Conheci, na minha meninice, três suíços que se estabeleceram na Serra do Oratório (Hoje Boa Esperança) com uma fazenda com uma diversidade de plantio e criação de porcos, onde fabricavam alguns derivados e o que eu sentia ser uma das melhores linguiças do mundo, ou que eu tinha comido, até então.

 

Eram os irmãos Fridolino, Elvécio e Luiz. Até a década de 70 me aparecia o Elvécio, que veio se estabelecer, com a família em Nova Venécia, mas que perdi o contato após seu falecimento, como a sua família.

 

Elvécio era o mais falante, mais extrovertido, foram eles que relataram a meu pai a morte de Manoel Justino, um proprietário rural, vizinho, que se enforcou devido uma apreensão do seu único cavalo para transportar suas mercadorias até o porto de são Mateus. Archinimo Motta foi o fiscal responsável pela apreensão do animal e a carga de bananas, levados em hasta pública, para pagar o Imposto Territorial Rural, devido por Justino. Sem o animal, sem dinheiro, preferiu dar termo à vida do que continuar vivendo num país onde a mais importante função do chamado servidor público e multar, cobrar impostos, para os grandes roubarem.

 

Certa feita, conversando com o Elvécio, ele dizia que o Brasil seria “essa mesma esculhambação”, porque o brasileiro só pensava em carnaval, futebol e Oh! Fazendo um sinal com o polegar, representando o gole de cachaça.

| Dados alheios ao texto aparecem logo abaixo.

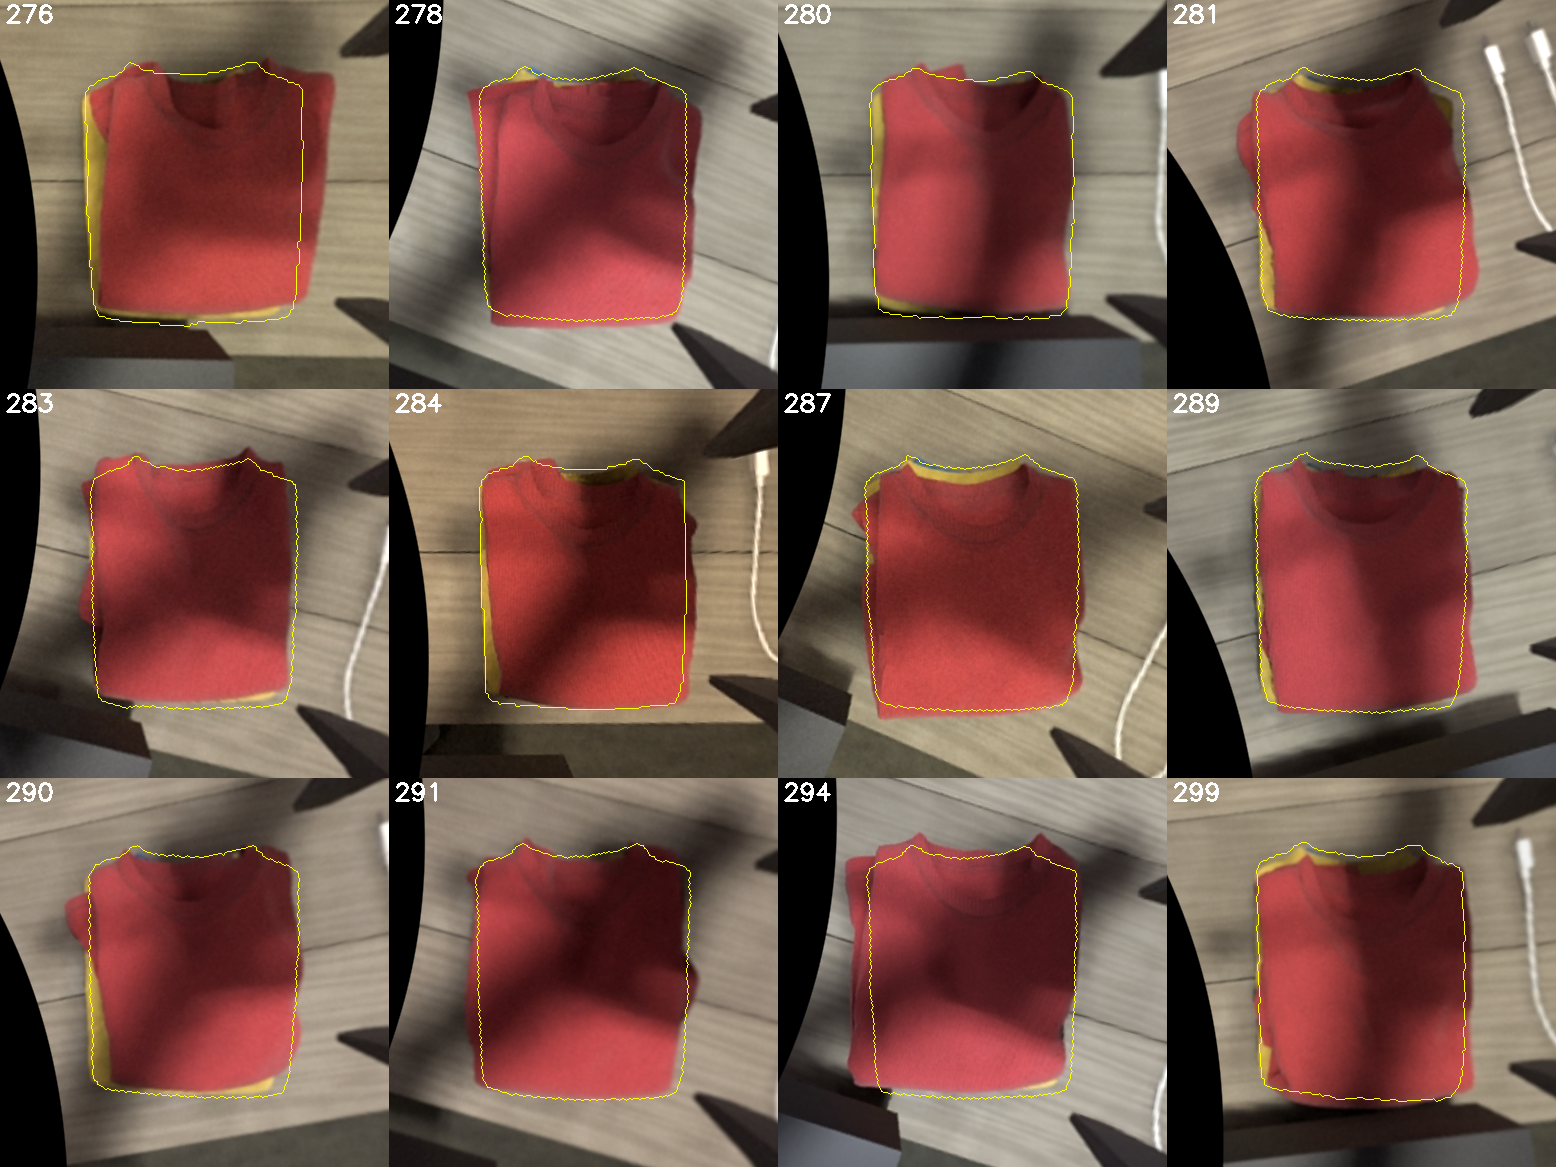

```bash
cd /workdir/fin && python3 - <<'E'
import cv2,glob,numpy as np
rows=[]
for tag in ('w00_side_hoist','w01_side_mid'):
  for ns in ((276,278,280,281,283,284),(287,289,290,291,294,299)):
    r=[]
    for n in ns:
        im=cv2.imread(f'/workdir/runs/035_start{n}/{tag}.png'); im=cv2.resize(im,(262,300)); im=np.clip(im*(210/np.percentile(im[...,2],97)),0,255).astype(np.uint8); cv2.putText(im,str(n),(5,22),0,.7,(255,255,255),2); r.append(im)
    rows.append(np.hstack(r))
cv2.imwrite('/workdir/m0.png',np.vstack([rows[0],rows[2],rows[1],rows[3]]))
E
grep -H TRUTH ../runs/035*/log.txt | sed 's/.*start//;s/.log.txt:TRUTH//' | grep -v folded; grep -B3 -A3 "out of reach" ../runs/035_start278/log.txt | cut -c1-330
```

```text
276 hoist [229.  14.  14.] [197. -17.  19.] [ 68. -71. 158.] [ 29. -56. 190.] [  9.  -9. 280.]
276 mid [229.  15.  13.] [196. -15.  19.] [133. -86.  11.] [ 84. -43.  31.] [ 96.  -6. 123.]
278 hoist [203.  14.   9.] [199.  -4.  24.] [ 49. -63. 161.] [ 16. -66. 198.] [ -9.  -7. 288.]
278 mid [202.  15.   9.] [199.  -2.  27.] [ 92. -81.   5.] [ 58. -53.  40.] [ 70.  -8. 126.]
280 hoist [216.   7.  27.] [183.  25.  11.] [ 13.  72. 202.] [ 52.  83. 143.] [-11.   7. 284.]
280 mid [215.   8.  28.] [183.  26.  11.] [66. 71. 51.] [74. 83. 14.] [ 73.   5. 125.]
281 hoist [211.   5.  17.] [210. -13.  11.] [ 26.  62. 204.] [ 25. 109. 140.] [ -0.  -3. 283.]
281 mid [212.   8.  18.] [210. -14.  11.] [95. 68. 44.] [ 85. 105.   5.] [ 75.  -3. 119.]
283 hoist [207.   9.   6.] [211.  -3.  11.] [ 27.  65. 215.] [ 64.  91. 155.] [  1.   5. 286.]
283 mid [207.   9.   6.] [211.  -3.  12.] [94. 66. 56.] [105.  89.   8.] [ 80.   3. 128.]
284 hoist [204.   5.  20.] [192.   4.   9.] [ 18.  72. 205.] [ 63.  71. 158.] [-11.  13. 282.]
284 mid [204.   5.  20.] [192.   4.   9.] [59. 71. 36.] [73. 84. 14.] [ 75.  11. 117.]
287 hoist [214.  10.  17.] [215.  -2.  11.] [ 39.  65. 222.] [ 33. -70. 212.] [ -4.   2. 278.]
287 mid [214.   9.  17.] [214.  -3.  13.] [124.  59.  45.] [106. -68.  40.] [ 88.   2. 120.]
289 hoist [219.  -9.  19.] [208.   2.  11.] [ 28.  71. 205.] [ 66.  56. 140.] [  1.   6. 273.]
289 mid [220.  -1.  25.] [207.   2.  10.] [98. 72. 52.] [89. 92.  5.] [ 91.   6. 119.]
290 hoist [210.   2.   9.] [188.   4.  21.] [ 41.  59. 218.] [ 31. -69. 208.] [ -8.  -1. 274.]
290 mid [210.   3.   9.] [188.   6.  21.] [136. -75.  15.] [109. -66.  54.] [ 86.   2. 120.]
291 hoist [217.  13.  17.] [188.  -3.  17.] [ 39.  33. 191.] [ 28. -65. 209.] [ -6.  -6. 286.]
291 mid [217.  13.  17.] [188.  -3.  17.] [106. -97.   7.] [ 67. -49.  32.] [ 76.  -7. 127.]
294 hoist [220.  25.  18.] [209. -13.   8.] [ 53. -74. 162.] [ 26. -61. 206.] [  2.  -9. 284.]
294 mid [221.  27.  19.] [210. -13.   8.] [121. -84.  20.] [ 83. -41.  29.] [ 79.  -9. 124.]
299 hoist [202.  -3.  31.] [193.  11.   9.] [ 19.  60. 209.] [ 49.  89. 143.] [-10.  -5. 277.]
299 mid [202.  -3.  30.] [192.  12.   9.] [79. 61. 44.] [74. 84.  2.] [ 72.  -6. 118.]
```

O tempo passou e, diante desse vergonhoso ponto a que chegamos, onde as mais analfabetas autoridades se transformaram em sábios, notáveis infectologistas, cientistas mesmo, cagando regras sobre a praga do coronavirus, determinando, através de medidas estúpidas, que as pessoas se isolem, fiquem imóveis, dentro de suas casas, suportando a estupides de uma máscara para respirar o gás carbônico que expele com a respiração constante e ofegante, como TV malhando, por ordens de governadores, sem um modesto conhecimento de política sanitária, médica ou farmacêutica para determinar como o povo deva se proteger: “usem máscaras”.

 

Era menino em são Mateus, quando, com mais dois irmãos (Gontran e Virgínia) contraímos tifo, na linguagem do médico Raimundo Guilherme, um vírus ou bactéria produzidos por regiões pantanosas. Sei que morreu muita gente, na época.

 

Cera noite, morre não morre, Dr. Guilherme disse para meu pai que iria tentar um tratamento à base de cloroquina e azul metileno. Preparou o remédio, que eram umas capsulas amarelas, fabricadas pelo laboratório alemão Bayer, mandando, em seguida preparar um banho de folha de pirangueiras, para despejar aquela infusão quase fervendo numa enorme bacia e nos socar ali dentro, provocando um tremendo suador. Era o chamado “choque térmico”, para acabar com a febre.

 

Toalhas de banho e cobertores enrolaram e colocaram os três irmãos sobre uma cama de casal, como se fosse trouxa de pano, apenas com o nariz de fora, para respirar.

 

Dia seguinte, começamos a acordar e pedindo café com pão, para matar a fome. Ouvimos Dr. Guilherme dizer, dias depois que o quinino (remédio extraído de uma planta) tinha um poder grande de inoculação, que poderíamos ficar imunizados para o resto da vida. Dr. Guilherme estava absolutamente certo.

 

Vários médicos, nacionais e estrangeiros, aconselharam ao presidente Jair Messias Bolsonaro a distribuir quinino com a população. Persistentemente o presidente aconselhou a distribuir quinino, sendo martelado por vozes imbecís. Depois, quando a desgraça estava feita, passaram a aconselhar quinino para a população se proteger e mentir sobe aconselhamentos do presidente.

 

A maldade que se pratica contra o presidente da República é um negócio doentio, nojento e acabam lhe dando razão porque o homem é de uma tremenda sorte para destruir seus desafetos. Os atos estão mostrando, mas com a imprensa que nos resta, dando o contra.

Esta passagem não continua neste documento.